I don't have too much time at the moment but I've collected a few images of shields and targets. Though they are not necessarily images of Petty Captains, they can still inform us as to what the shields looked liked and how they were carried.

http://www.flickr.com/photos/tudorsources/4565781011/ English, 1587 From the Funeral Procession of Sir Philip Sidney.
http://www.flickr.com/photos/tudorsources/4565782283/ Dutch, 1587 Targeteer by Hendrick Goltzius or Jacquesde Gheyn.
http://farm4.static.flickr.com/3544/4565784819_c31e09403c_z.jpg Spanish soldiers, date unknown. Probably very late 16th century.
http://farm4.static.flickr.com/3049/4566404454_5abb9569e2_b.jpg Engraiving of French Soldiers in the New World by Theodore de Bry.

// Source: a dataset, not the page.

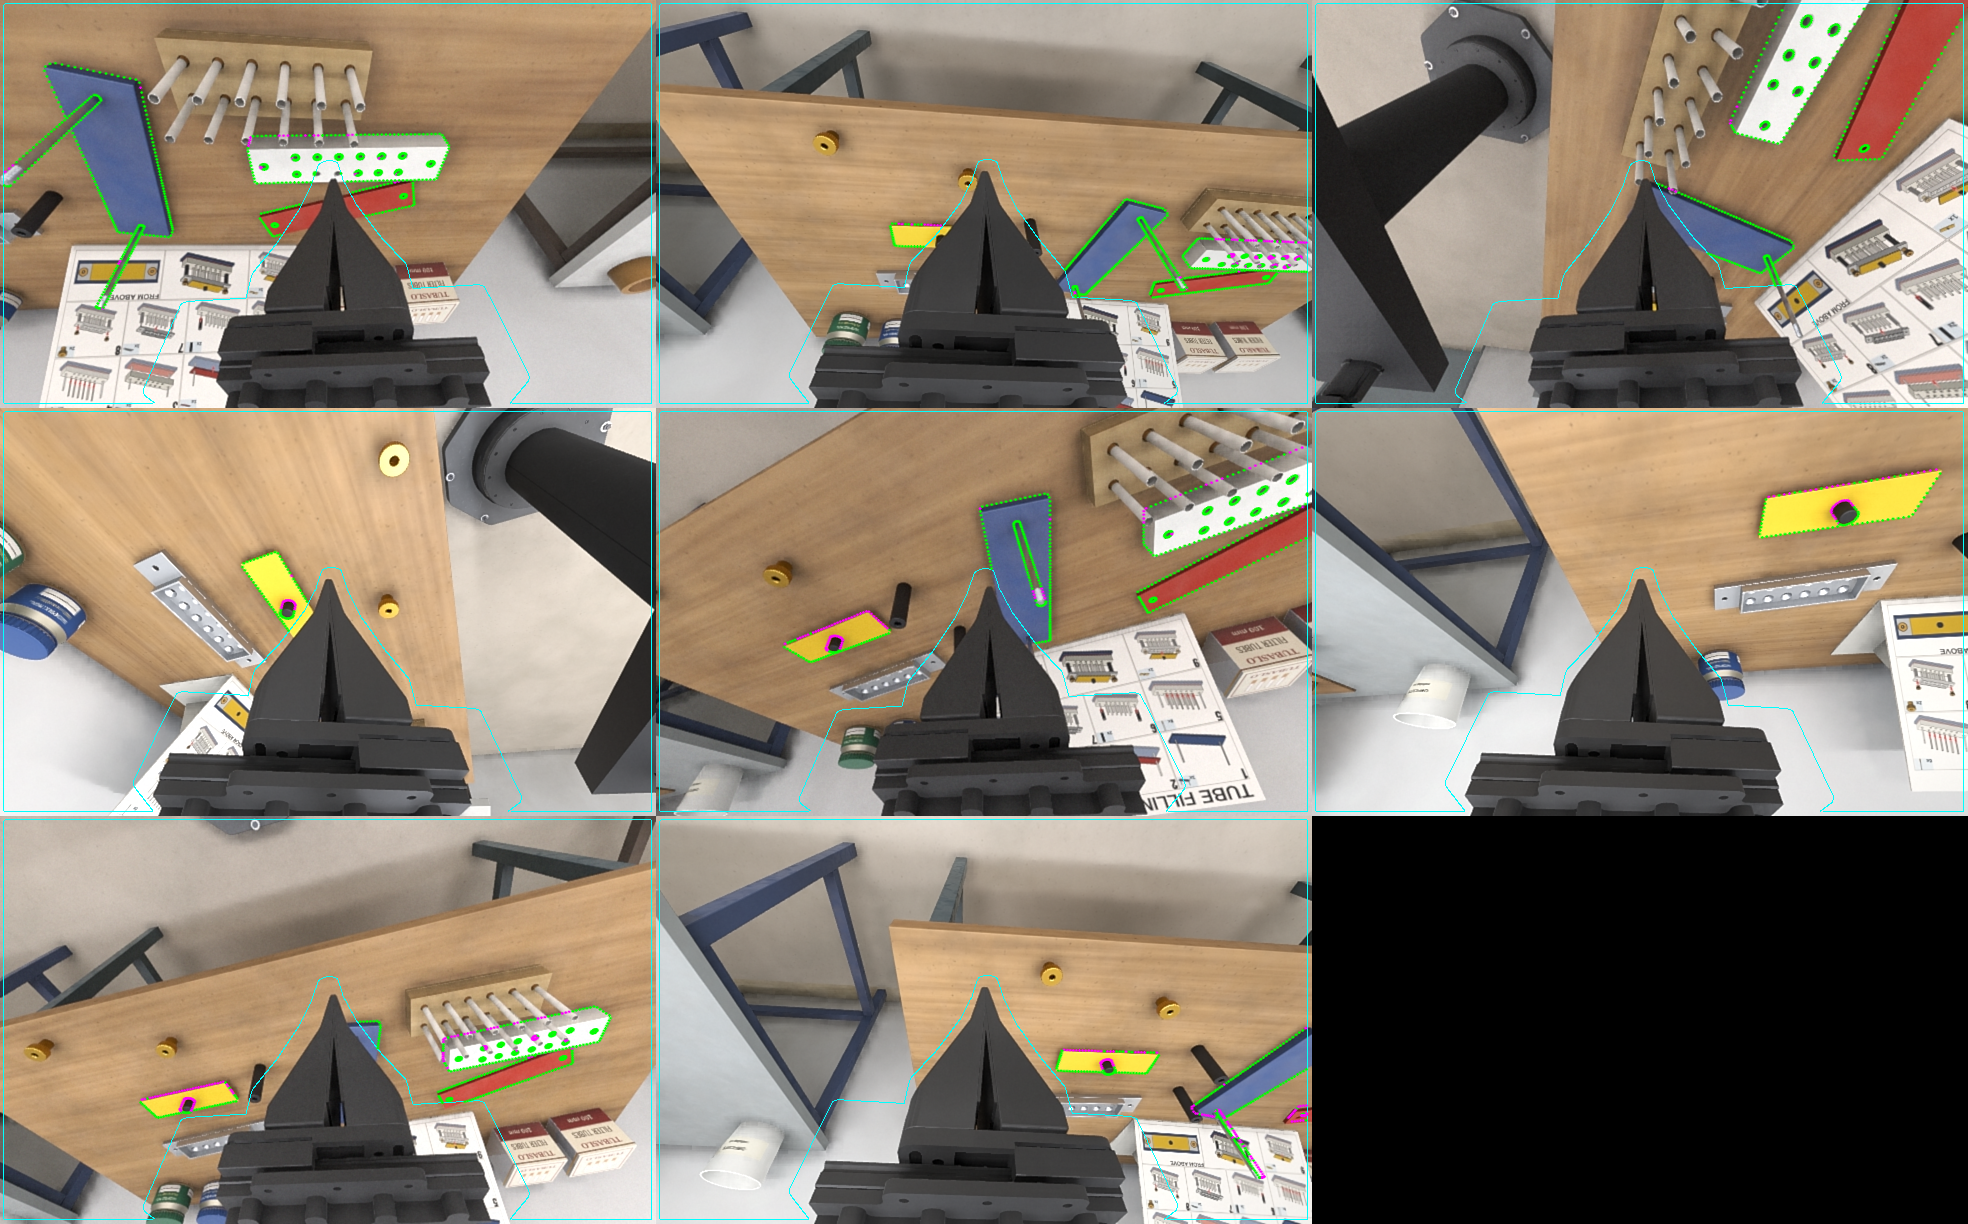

Late 16th century.
http://www.rijksmuseum.nl/images/aria/sk/z/sk-c-378.z Company of Captain Dirck Jacobsz Rosecrans (1588) by Cornelis Ketel
http://www.settemuse.it/pittori_opere_B/baroc...rovere.jpg An Italian Nobleman.


I hope this helps a little.

-Dan

-Dan Rosen

"One day there will be no more frontier, and men like you will go too."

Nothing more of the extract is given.